Writer's Law of Attachment
By Jeff Bennington
Author of Reunion and other thrillers
If you follow The Writing Bomb, you know that I’ve just recently completed a 45-day blog tour followed by a trip to Washington D.C and New York City. Both events were exciting but absolutely wore me out. The kids had a chance to see the nations Capital and much of NYC and I had a chance to rest my brain.
I resumed writing this past week and man do I miss it! I wrote a little during the blog tour, but not enough. And now, after being away from my latest work for over a month, I’ve had the pleasure of reacquainting myself with my characters, those good friends that I’ve learned to love. In doing so, I’ve been thinking about what it means to become attached to a character, those figments of my imagination. I’ve been wondering if it’s okay to befriend them or if I should keep a healthy emotional distance. If you have any thoughts on this subject I’d love to hear it.

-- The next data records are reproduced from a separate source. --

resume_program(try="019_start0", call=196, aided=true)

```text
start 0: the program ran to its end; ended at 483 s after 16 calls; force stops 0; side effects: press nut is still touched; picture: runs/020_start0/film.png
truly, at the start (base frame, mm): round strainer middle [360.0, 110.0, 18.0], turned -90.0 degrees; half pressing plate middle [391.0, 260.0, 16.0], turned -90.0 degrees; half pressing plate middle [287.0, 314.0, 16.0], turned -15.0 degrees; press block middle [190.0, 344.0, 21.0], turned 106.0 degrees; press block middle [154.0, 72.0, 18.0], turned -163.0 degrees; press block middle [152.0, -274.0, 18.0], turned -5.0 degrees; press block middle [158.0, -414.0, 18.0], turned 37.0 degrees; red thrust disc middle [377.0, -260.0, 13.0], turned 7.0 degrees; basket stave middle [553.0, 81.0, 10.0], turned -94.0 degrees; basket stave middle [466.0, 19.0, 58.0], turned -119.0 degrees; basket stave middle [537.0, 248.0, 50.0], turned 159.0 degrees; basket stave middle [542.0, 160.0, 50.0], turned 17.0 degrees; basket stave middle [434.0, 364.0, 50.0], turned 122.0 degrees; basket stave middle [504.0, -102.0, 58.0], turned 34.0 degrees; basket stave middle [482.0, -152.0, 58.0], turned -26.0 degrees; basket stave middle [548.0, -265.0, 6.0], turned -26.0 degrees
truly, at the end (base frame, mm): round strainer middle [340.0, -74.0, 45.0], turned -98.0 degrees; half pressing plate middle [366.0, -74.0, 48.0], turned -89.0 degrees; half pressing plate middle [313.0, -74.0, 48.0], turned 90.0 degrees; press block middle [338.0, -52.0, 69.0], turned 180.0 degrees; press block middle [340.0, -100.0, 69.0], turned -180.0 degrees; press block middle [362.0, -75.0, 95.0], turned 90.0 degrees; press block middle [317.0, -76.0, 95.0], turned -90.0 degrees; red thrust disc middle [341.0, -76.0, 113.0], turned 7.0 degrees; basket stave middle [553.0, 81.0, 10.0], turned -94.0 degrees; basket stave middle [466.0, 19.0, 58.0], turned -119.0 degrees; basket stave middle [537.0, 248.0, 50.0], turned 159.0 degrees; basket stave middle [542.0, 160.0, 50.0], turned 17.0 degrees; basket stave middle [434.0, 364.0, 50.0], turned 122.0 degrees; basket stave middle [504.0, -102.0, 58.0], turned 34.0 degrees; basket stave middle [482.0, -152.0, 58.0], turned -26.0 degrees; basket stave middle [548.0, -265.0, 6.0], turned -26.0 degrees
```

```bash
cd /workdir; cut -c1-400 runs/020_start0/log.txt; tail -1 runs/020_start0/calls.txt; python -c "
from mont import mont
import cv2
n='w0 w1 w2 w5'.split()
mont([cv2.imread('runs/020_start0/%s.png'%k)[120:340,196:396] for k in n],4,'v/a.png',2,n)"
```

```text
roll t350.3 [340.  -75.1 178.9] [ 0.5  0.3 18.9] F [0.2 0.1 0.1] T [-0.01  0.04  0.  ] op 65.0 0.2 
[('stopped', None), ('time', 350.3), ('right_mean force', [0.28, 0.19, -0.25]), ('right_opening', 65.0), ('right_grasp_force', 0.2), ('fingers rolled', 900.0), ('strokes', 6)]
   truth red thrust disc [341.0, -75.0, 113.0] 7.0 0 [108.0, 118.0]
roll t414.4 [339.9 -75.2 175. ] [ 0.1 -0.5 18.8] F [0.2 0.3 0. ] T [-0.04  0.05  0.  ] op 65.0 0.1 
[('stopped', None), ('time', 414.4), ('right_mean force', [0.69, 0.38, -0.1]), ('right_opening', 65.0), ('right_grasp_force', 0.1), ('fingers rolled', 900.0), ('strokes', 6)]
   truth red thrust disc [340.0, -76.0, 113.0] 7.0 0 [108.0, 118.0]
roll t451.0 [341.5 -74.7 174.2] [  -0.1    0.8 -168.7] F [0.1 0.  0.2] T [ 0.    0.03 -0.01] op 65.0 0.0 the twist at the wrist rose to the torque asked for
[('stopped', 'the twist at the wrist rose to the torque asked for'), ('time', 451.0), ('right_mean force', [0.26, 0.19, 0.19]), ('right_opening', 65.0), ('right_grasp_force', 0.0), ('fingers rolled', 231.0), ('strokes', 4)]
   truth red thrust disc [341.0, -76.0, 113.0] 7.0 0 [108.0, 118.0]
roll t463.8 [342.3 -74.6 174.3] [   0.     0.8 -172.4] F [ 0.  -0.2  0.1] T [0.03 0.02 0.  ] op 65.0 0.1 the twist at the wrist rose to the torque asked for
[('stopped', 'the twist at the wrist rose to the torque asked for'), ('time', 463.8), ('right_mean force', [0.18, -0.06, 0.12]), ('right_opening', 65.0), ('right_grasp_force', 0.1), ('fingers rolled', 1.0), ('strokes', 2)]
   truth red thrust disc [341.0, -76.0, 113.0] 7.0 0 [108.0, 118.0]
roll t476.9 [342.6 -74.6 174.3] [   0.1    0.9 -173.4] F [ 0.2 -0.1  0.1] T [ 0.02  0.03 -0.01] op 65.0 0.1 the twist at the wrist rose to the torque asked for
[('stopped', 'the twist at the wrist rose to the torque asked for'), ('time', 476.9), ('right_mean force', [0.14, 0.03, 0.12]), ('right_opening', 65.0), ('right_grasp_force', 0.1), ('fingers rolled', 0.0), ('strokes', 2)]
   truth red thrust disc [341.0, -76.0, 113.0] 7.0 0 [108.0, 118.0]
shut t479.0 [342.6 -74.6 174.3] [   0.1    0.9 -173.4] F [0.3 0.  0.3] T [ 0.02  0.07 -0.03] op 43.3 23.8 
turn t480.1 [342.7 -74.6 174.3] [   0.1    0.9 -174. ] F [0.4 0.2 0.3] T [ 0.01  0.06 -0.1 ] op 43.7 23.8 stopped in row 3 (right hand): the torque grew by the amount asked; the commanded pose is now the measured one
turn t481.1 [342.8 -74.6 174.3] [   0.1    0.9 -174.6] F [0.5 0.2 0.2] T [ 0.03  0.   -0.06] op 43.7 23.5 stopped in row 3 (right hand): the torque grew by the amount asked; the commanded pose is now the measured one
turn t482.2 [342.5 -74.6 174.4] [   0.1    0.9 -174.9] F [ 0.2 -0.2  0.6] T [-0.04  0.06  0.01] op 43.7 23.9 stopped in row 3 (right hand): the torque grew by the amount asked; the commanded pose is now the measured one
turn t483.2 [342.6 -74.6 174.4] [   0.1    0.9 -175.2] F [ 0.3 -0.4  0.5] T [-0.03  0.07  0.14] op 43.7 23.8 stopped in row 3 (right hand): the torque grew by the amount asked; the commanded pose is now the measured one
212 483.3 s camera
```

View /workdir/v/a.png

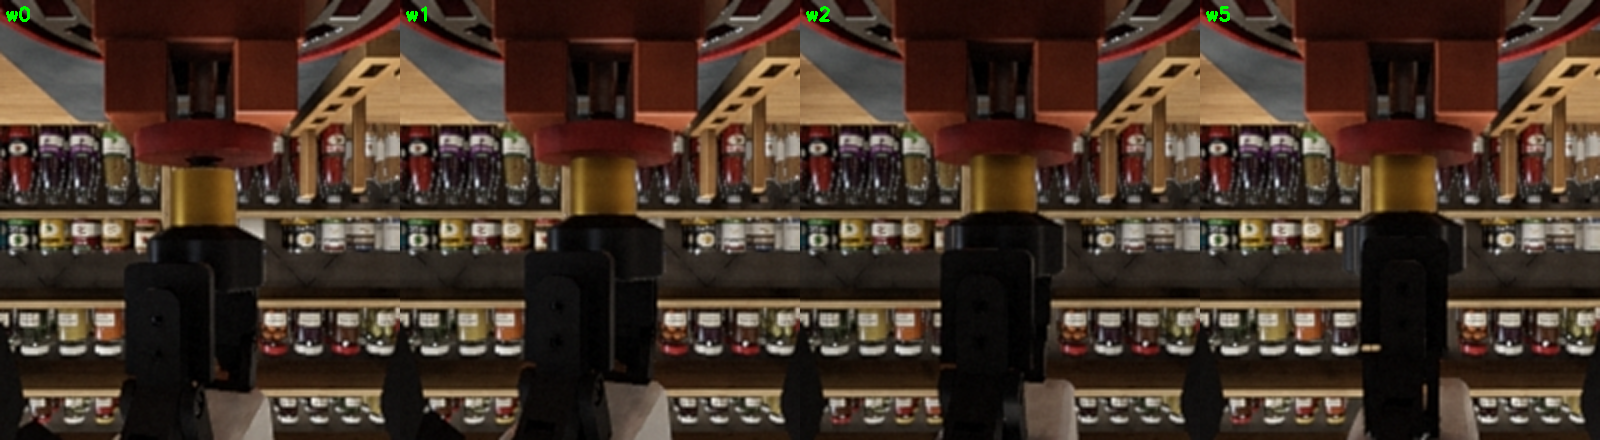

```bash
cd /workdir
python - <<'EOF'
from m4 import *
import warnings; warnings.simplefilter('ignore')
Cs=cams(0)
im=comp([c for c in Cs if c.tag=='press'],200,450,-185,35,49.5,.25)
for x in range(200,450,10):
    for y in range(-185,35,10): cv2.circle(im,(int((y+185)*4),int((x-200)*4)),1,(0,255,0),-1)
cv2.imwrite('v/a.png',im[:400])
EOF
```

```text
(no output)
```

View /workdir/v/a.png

In the meantime, what I’ve found is that the more I dive into the lives of my characters, the more real they become. And the more real they become, the more I want to know and understand who they are and where they’ve been. This isn’t a concept that I dwell upon. I’m crashing into this idea because I’m working on a third draft and I’m filling in details and backstory and critical thoughts that are rounding my make-believe friends.
Ernest Hemingway |
The question is, is it wrong to grow attached to these people in the process? And that’s where I’m stuck. I write stories about people that don’t exist. They’re not real. They’re fictional but they’re meant to come alive. And if they’re meant to seem real to a reader than I think it’s okay for me to get emotionally attached. It’s what gets me into the story. In my opinion, attachment is what makes the author capable of transmitting an idea into something palpable. Attachment is what allows me to enter the mind of a protagonist and think and live on his or her behalf. I call it the Law of Attachment: A reader will relate to the people in a story to the degree that the author has grown attached to those people.
If you’re a writer, you understand that experience. It’s almost spiritual in nature and I think this experience is what keeps me writing. This strange relationship between author and character is the high I often refer to, the shot in the arm that causes writers to become literary junkies. Makes me wonder if author adrenalin can be measured and used as a tool to discover ones predisposition to writing. Hey! You never know. Science has proven some pretty incredible things.
Anyway, if you’re a reader, none of this really matters except the fact that the process might interest you. In the end, all that matters is that the book draws you in and that you can engage with the characters as they make their way through the journey. But know this, the folks inside those pages are friends of mine; they’re friends of King and their friends of Koontz and Konrath and Nicholson. And one day, if all goes as planned, they'll be your friend too. BOOM!